Bemla Devi, a health care assistant and Unison member, said: ‘We need this hospital and I need my job. The service we provide is first class and we must be allowed to continue to do so.

‘I went on the march to stop the closure last summer along with very many other members of staff. None of us want it to close.’

Twenty-one-year-old Sophie Grummitt said: ‘My mum’s a nurse in Paediatrics. She’s right in the middle of her nursing degree, which is being funded by the hospital, and she doesn’t even know if she’s going to be allowed to finish it.

‘This government is causing damage to basic things, it must be stopped.’

Thousands of Lewisham residents in South London are marching today against proposals to shut the A&E and Maternity departments at Lewisham hospital.

Unite said what was happening in Lewisham, the dismantlement of NHS provision so that it can be sold off to the private sector for profit, is a mirror image of what is going to happen across England in the coming months.
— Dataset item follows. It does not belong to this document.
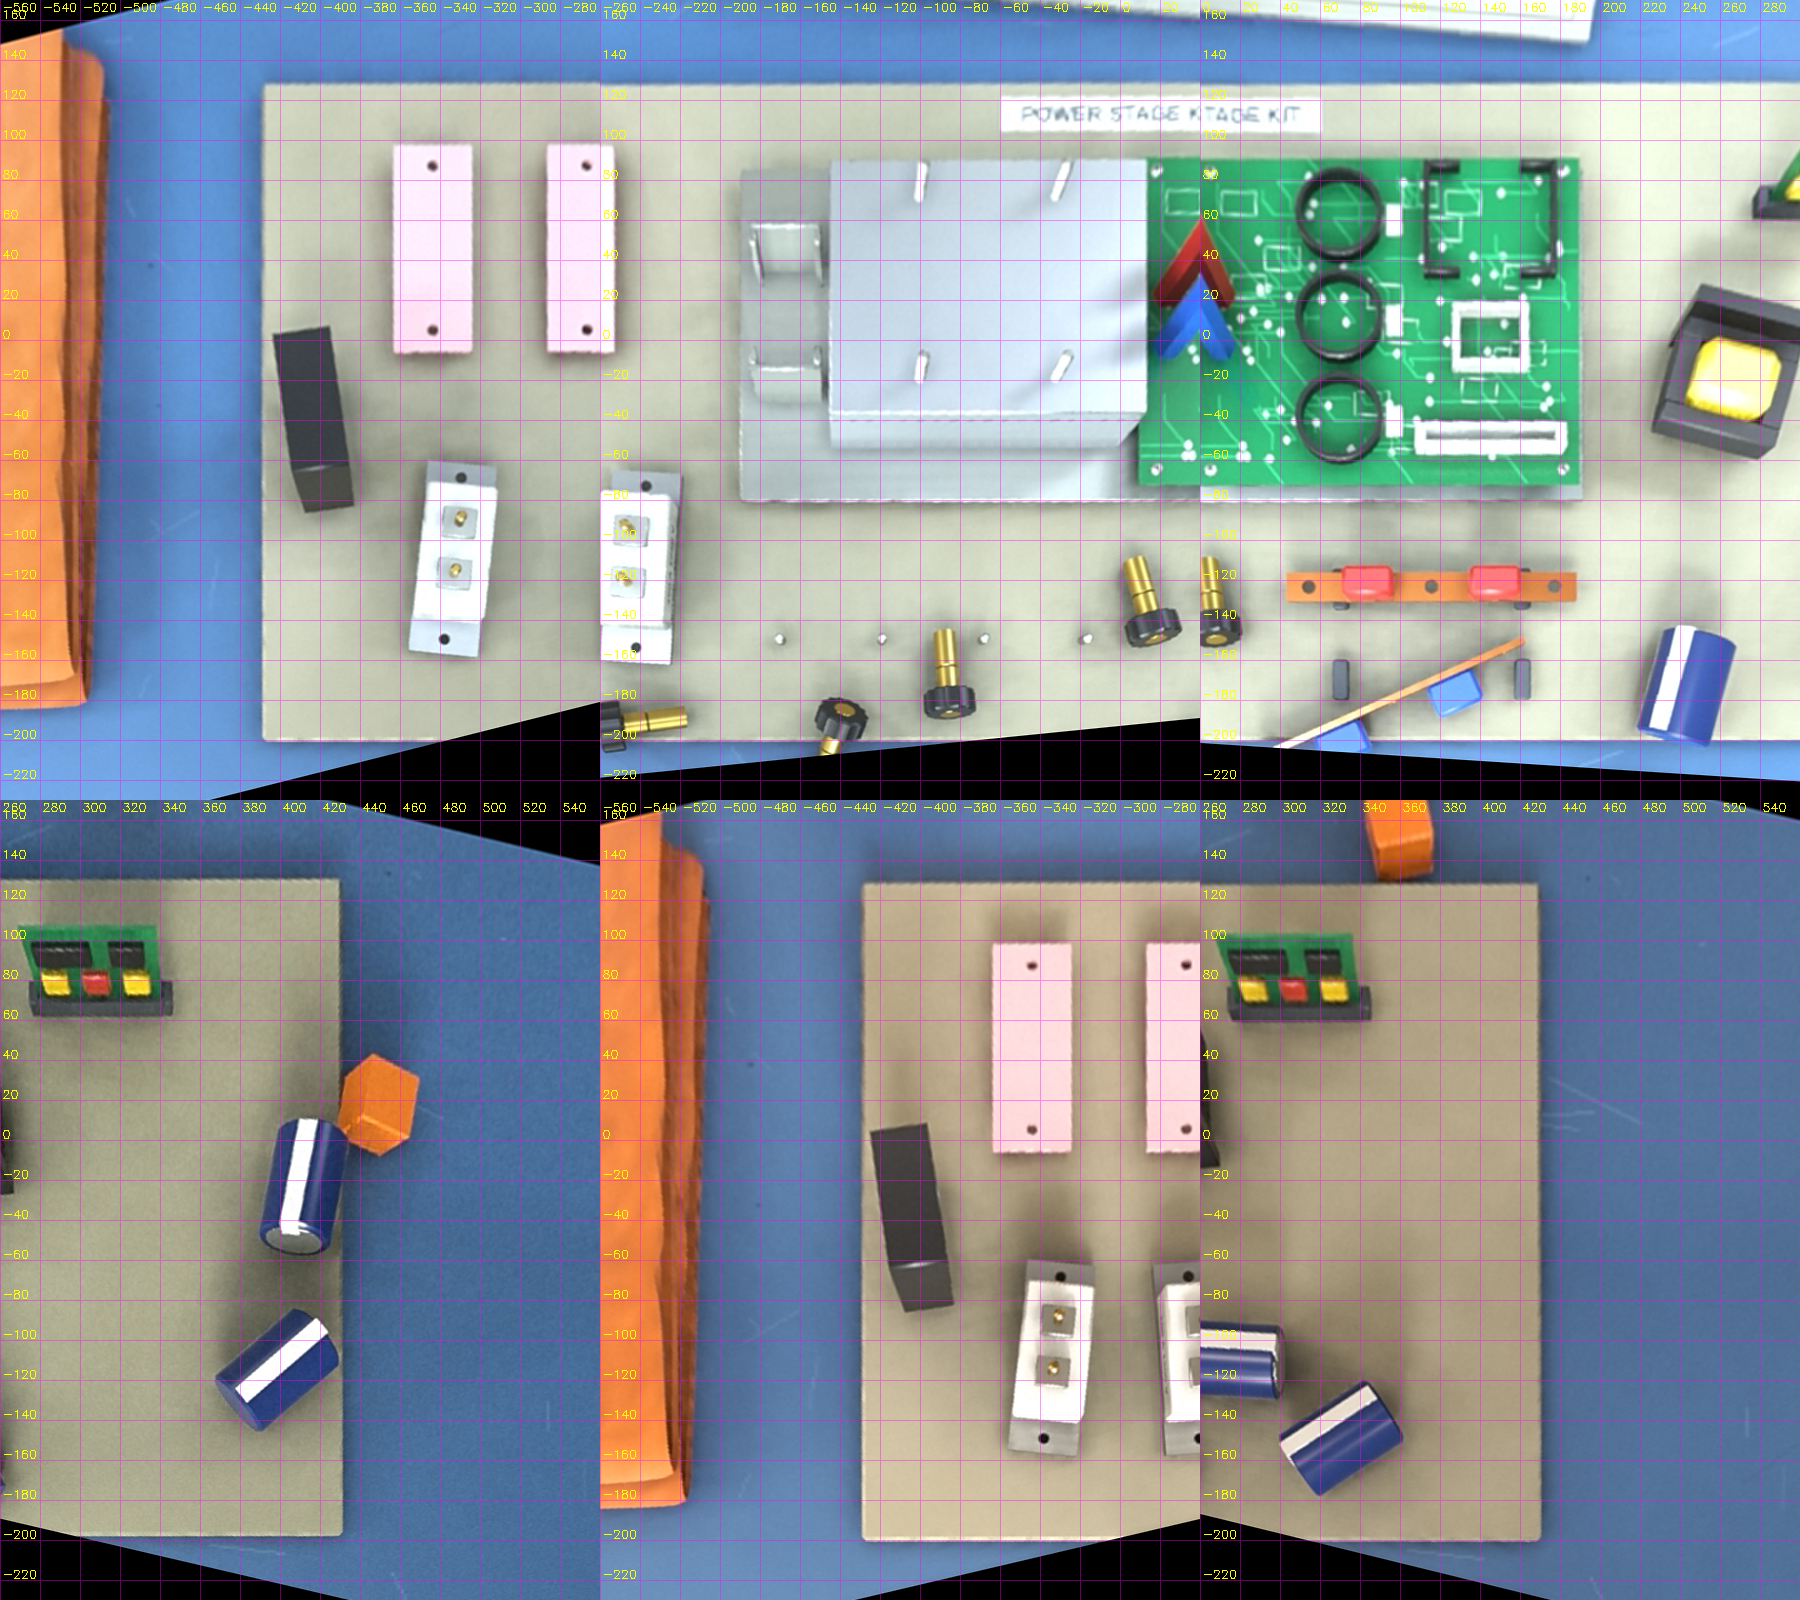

Steve Turner, Unite executive director of policy and a local resident, who will be speaking at the rally said: ‘When the future of a solvent and well-run A&E department like Lewisham, serving 750,000 residents can simply be wiped out, what hope is there for other hospitals starved of resources?

‘If we don’t stand together to expose the litany of broken promises we’ve been pedalled by this government, the whole NHS will be privatised before our very eyes.’

The Unison trade union added that the closure plan is in spite of pre-election pledges by the Tories to ‘stop all forced hospital A&E department closures’.

Conroy Lawrence, Unison representative at the hospital, said: ‘We urge the Secretary of State for Health, Jeremy Hunt, to listen to what the people of Lewisham are saying, and to study the detailed opposition to the closure plans put forward by all sections of the medical and nursing profession.’

Mike Davey, Unison branch secretary, said: ‘Jeremy Hunt should not ignore the deep concerns of the medical and nursing professions, and from the public.’

Unison stressed: ‘These closures are driven not on clinical grounds, but due to massive reductions in NHS funding, exacerbated by the disastrous Private Finance Initiative which has bankrupted so many hospitals.’